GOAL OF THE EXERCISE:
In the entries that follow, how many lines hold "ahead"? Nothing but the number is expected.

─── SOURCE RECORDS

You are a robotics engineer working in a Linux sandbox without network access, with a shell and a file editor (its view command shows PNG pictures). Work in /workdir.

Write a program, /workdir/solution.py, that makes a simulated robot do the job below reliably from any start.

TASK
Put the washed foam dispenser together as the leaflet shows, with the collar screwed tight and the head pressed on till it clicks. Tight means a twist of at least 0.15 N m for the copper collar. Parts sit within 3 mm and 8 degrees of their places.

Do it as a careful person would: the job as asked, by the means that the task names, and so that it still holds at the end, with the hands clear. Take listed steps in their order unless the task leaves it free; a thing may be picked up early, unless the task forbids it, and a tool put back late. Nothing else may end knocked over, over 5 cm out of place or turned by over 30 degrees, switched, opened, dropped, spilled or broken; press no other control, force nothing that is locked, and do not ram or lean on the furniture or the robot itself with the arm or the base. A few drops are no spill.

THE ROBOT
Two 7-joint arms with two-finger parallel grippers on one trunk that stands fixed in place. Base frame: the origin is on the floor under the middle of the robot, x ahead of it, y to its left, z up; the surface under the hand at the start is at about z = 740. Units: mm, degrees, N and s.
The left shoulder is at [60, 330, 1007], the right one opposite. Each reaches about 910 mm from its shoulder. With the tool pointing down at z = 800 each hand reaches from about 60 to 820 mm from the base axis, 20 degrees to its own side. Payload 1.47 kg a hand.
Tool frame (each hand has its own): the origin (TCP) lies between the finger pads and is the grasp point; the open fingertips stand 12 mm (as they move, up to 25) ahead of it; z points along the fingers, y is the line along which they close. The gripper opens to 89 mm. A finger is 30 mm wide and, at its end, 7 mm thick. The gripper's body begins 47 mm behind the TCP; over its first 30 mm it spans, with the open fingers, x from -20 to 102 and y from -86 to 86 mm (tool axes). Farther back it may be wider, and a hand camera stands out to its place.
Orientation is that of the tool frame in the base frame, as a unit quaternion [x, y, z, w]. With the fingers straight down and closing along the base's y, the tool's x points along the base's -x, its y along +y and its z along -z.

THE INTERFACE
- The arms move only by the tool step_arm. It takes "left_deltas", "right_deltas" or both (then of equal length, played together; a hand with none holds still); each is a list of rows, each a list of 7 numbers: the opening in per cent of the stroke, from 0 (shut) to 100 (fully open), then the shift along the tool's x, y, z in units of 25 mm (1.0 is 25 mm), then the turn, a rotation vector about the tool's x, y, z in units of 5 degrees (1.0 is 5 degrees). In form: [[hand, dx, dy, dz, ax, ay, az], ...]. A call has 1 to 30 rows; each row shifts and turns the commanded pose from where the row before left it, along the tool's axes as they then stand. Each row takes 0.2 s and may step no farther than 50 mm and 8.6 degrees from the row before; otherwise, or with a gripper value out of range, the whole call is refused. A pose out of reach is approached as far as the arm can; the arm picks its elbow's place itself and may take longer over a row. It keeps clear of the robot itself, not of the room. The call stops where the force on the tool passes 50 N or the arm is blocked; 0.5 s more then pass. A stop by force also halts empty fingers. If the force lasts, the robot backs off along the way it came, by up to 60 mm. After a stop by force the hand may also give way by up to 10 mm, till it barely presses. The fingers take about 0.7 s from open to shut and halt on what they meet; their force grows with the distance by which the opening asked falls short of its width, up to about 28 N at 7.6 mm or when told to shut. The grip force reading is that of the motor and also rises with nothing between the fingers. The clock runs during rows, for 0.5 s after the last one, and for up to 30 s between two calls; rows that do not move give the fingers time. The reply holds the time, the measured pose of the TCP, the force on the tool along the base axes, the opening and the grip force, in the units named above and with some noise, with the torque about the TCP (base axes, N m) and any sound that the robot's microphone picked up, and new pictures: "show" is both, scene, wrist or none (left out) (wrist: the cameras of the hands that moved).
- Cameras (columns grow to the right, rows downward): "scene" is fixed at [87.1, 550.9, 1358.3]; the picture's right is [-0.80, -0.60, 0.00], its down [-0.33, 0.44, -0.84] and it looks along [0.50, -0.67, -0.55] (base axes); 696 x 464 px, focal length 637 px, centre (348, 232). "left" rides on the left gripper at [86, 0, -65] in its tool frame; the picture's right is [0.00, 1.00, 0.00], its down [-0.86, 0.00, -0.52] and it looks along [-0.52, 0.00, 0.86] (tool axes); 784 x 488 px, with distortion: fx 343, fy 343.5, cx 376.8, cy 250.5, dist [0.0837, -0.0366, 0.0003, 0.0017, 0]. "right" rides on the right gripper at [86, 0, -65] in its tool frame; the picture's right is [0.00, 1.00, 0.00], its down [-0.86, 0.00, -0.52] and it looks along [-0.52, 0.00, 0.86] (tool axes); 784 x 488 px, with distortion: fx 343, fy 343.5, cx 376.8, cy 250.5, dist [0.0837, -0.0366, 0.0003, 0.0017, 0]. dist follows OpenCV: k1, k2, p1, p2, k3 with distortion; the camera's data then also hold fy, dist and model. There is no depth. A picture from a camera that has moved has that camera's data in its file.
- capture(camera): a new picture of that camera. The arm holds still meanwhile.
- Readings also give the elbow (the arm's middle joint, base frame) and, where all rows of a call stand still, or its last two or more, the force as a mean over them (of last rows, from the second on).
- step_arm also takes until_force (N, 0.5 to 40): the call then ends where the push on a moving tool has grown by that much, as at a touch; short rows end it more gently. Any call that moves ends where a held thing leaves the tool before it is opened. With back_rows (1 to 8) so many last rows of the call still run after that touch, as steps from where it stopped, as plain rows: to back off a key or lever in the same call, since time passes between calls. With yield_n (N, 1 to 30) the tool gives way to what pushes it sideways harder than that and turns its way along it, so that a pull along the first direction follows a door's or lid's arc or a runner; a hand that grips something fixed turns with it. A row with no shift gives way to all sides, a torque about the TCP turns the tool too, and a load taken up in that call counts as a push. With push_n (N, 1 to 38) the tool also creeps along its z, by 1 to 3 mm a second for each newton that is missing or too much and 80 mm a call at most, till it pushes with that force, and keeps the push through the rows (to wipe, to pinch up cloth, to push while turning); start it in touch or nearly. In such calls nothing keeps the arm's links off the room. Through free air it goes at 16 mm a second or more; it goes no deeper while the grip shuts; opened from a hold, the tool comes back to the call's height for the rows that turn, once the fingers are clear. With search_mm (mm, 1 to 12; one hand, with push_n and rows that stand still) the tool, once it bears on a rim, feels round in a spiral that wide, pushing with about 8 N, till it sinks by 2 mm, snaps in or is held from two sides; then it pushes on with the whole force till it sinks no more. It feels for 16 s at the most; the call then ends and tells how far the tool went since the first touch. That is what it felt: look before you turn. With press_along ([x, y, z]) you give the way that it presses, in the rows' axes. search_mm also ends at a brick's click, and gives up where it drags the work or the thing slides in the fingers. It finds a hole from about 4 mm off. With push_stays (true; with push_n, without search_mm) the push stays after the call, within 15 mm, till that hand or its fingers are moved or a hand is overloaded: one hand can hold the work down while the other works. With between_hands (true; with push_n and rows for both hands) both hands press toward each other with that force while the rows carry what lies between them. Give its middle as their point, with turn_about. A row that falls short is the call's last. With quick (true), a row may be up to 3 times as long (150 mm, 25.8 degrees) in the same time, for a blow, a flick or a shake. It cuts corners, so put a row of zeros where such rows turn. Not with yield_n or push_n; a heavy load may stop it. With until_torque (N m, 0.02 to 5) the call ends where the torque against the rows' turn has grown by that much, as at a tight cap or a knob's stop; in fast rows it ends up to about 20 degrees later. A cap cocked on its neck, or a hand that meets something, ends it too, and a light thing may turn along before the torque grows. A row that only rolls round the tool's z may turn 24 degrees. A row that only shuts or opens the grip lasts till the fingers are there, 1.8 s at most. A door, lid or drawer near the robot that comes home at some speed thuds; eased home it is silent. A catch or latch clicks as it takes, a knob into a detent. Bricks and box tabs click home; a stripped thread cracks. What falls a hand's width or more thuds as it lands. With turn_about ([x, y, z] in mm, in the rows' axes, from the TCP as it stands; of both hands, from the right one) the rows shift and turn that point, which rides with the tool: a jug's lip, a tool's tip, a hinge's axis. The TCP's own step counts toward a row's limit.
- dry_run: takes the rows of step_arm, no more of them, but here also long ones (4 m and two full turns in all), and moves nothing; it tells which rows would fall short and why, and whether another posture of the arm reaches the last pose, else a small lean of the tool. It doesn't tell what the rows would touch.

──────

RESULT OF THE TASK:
2